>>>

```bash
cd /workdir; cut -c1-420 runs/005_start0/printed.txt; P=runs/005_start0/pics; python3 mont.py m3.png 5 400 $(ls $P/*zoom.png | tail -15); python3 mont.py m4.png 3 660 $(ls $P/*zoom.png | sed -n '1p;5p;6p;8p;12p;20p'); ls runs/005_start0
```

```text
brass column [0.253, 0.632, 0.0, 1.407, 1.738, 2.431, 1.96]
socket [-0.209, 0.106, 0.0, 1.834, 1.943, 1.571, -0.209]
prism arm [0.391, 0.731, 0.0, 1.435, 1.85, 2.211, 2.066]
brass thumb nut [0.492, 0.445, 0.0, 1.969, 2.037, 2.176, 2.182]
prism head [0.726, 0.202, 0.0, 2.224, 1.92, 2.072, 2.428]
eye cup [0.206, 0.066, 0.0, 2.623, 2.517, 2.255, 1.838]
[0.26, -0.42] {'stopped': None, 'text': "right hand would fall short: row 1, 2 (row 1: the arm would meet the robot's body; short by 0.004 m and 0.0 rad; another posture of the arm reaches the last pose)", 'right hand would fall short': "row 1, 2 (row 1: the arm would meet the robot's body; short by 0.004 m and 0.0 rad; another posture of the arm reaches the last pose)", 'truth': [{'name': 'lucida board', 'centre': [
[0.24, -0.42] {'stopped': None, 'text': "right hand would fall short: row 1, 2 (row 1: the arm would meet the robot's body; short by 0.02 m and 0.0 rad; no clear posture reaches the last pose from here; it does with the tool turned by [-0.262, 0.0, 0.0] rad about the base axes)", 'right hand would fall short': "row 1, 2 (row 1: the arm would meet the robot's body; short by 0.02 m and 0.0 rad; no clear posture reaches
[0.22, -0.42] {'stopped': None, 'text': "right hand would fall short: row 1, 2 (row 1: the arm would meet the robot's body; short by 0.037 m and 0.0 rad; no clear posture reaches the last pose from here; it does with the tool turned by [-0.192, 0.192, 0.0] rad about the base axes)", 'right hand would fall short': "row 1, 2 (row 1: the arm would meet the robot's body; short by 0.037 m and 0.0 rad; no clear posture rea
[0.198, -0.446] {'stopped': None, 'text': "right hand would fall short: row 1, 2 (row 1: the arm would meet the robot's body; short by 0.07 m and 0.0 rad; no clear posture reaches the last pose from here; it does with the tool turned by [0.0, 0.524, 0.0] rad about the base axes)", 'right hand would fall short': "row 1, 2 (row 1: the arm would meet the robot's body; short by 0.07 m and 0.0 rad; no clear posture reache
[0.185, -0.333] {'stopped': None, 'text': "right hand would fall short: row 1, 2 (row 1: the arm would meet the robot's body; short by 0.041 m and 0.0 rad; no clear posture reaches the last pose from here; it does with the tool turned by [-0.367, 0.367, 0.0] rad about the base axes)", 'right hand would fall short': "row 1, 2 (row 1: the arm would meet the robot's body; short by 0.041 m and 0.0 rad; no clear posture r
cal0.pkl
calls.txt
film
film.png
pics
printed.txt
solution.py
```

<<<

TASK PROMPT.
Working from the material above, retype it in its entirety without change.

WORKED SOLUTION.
```bash
cd /workdir; cut -c1-420 runs/005_start0/printed.txt; P=runs/005_start0/pics; python3 mont.py m3.png 5 400 $(ls $P/*zoom.png | tail -15); python3 mont.py m4.png 3 660 $(ls $P/*zoom.png | sed -n '1p;5p;6p;8p;12p;20p'); ls runs/005_start0
```

```text
brass column [0.253, 0.632, 0.0, 1.407, 1.738, 2.431, 1.96]
socket [-0.209, 0.106, 0.0, 1.834, 1.943, 1.571, -0.209]
prism arm [0.391, 0.731, 0.0, 1.435, 1.85, 2.211, 2.066]
brass thumb nut [0.492, 0.445, 0.0, 1.969, 2.037, 2.176, 2.182]
prism head [0.726, 0.202, 0.0, 2.224, 1.92, 2.072, 2.428]
eye cup [0.206, 0.066, 0.0, 2.623, 2.517, 2.255, 1.838]
[0.26, -0.42] {'stopped': None, 'text': "right hand would fall short: row 1, 2 (row 1: the arm would meet the robot's body; short by 0.004 m and 0.0 rad; another posture of the arm reaches the last pose)", 'right hand would fall short': "row 1, 2 (row 1: the arm would meet the robot's body; short by 0.004 m and 0.0 rad; another posture of the arm reaches the last pose)", 'truth': [{'name': 'lucida board', 'centre': [
[0.24, -0.42] {'stopped': None, 'text': "right hand would fall short: row 1, 2 (row 1: the arm would meet the robot's body; short by 0.02 m and 0.0 rad; no clear posture reaches the last pose from here; it does with the tool turned by [-0.262, 0.0, 0.0] rad about the base axes)", 'right hand would fall short': "row 1, 2 (row 1: the arm would meet the robot's body; short by 0.02 m and 0.0 rad; no clear posture reaches
[0.22, -0.42] {'stopped': None, 'text': "right hand would fall short: row 1, 2 (row 1: the arm would meet the robot's body; short by 0.037 m and 0.0 rad; no clear posture reaches the last pose from here; it does with the tool turned by [-0.192, 0.192, 0.0] rad about the base axes)", 'right hand would fall short': "row 1, 2 (row 1: the arm would meet the robot's body; short by 0.037 m and 0.0 rad; no clear posture rea
[0.198, -0.446] {'stopped': None, 'text': "right hand would fall short: row 1, 2 (row 1: the arm would meet the robot's body; short by 0.07 m and 0.0 rad; no clear posture reaches the last pose from here; it does with the tool turned by [0.0, 0.524, 0.0] rad about the base axes)", 'right hand would fall short': "row 1, 2 (row 1: the arm would meet the robot's body; short by 0.07 m and 0.0 rad; no clear posture reache
[0.185, -0.333] {'stopped': None, 'text': "right hand would fall short: row 1, 2 (row 1: the arm would meet the robot's body; short by 0.041 m and 0.0 rad; no clear posture reaches the last pose from here; it does with the tool turned by [-0.367, 0.367, 0.0] rad about the base axes)", 'right hand would fall short': "row 1, 2 (row 1: the arm would meet the robot's body; short by 0.041 m and 0.0 rad; no clear posture r
cal0.pkl
calls.txt
film
film.png
pics
printed.txt
solution.py
```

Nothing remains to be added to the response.